Unidentified cop will be allowed to sue BLM activist for injury after SCOTUS ruling

 April 16, 2024

A police officer who was injured during a Black Lives Matter-led protest in 2016 will finally have the chance to get some justice thanks to the U.S. Supreme Court.

According to The Hill, activist DeRay Mckesson's First Amendment appeal was turned away by the high court on Monday, clearing the way for an officer, identified only as John Doe, to file a lawsuit against the BLM leader.

The protest during which the officer was injured happened in the days after the police shooting of Alton Sterling in Baton Rouge, Louisiana.

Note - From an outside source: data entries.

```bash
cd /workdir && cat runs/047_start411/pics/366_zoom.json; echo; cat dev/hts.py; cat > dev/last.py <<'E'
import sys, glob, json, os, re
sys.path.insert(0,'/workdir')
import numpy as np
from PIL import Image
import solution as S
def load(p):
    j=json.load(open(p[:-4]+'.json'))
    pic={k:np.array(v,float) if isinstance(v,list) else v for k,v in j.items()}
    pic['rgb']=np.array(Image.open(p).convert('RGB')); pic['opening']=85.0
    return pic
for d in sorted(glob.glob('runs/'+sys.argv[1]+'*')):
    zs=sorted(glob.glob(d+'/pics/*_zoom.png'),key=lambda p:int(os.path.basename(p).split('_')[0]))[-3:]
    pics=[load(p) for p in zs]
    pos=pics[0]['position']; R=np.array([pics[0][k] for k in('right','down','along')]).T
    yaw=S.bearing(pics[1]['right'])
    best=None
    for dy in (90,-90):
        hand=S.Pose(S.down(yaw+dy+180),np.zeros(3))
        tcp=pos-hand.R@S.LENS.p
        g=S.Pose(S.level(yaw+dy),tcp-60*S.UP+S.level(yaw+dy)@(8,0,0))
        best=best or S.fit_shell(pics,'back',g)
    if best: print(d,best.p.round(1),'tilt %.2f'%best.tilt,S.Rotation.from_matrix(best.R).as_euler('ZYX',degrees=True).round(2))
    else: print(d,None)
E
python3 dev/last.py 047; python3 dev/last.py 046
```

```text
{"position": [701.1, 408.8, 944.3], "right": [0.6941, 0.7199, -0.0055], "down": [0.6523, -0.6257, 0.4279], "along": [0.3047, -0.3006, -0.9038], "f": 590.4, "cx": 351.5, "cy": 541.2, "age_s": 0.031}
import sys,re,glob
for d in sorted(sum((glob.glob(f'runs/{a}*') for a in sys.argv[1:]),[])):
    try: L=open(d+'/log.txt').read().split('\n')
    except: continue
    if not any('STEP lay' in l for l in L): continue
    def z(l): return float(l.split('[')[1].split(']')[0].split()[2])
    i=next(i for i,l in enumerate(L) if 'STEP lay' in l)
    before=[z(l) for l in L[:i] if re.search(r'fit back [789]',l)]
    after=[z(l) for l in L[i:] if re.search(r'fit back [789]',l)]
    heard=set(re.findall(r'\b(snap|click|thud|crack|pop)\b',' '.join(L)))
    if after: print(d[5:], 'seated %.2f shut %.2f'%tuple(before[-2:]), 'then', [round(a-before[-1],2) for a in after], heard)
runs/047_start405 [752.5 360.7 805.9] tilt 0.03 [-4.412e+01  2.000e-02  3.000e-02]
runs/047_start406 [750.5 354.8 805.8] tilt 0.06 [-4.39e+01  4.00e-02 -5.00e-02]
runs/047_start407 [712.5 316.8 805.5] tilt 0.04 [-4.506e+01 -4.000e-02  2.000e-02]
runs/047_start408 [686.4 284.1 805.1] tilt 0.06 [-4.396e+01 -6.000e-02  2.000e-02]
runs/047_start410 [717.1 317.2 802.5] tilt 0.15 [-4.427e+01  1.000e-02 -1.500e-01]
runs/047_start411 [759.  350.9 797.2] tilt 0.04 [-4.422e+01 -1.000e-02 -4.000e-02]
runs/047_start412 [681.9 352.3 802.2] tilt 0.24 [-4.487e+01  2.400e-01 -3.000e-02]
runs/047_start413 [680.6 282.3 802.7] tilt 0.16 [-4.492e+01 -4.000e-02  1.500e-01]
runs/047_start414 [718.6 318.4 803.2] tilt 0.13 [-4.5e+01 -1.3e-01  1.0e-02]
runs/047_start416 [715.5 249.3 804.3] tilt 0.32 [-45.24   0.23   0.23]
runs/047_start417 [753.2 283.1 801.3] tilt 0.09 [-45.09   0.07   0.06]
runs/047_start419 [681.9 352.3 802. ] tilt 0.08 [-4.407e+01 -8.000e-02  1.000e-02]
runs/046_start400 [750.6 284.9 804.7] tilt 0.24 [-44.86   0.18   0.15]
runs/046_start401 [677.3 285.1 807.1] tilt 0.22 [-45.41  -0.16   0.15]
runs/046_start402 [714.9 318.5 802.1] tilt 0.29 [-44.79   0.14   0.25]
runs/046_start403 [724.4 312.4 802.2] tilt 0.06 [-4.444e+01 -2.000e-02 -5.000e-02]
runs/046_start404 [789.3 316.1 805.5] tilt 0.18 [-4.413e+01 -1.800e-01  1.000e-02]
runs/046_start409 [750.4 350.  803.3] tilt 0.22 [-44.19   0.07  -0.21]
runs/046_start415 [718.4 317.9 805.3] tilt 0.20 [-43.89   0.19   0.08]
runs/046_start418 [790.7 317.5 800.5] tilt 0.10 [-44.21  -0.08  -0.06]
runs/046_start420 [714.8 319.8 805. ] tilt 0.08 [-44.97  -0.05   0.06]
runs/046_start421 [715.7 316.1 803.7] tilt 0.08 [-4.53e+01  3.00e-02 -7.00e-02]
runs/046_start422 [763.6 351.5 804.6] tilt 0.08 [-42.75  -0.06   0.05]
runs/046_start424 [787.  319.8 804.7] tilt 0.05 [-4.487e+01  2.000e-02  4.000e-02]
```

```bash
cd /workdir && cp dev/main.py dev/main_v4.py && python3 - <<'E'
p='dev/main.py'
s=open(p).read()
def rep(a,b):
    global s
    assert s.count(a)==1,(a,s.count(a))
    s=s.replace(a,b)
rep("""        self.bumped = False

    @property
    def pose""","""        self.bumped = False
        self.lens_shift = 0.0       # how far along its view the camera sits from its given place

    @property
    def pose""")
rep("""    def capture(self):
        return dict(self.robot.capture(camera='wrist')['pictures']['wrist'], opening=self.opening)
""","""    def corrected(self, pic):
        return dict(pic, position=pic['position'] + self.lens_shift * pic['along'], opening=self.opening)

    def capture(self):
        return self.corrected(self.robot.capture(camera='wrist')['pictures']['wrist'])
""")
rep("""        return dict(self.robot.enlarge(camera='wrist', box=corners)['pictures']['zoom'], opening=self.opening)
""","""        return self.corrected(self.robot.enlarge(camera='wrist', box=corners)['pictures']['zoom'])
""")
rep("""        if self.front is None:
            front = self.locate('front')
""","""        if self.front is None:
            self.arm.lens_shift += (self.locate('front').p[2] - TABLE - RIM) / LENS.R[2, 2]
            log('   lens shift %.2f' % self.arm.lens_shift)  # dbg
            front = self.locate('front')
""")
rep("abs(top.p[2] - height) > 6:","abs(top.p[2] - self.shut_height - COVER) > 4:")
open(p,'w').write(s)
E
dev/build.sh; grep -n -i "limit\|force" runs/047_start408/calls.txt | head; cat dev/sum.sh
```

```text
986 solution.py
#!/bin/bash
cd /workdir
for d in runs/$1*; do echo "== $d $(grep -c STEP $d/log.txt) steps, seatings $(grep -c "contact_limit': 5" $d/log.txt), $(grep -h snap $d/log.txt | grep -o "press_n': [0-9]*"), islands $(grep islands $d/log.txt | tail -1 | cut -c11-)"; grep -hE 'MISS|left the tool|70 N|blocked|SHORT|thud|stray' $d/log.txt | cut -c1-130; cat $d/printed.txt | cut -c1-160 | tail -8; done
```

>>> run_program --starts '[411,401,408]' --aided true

Mckesson had organized a protest that blocked a highway outside of the police station, which ultimately resulted in the unnamed officer being hit with a "rock-like object."

The injury, according to reports, caused the officer brain trauma issues, among other issues, according to court documents filed in the lawsuit.

The Hill noted:

Mckesson did not throw the object, and it is undisputed that he never authorized the violence. But the officer claims that Mckesson’s leadership at the event still makes him liable for the unidentified culprit’s actions.

The BLM leader had already lost his First Amendment appeal attempt in lower courts, which forced the issue to SCOTUS to finally decide.

Attorneys with the American Civil Liberties Union (ACLU) issued a statement in the wake of the Supreme Court refusing to acknowledge the BLM leader's appeal, calling it "unfathomable."

"It is unfathomable under this Court’s First Amendment jurisprudence that a State would hold a protest leader liable in damages for a third party’s independent conduct that the leader himself neither incited, directed, authorized, nor ratified," ACLU lawyers wrote.

Lawyers for the police officer issued their own statement, arguing that the First Amendment, when it rises to the level of violence, needs to be contained.

"There is nothing un-American or unconstitutional about chilling speech designed specifically and effectively to engage police officers, where time after time the time, the place and manner of the speech has resulted in looting, property destruction, business closures, personal injury, economic loss, bystander and police injury," his lawyers wrote.

They added, "The time, place and manner of delivering First Amended protected speech matters."

Further details regarding the unidentified Louisiana police officer's lawsuit against Mckesson were unavailable.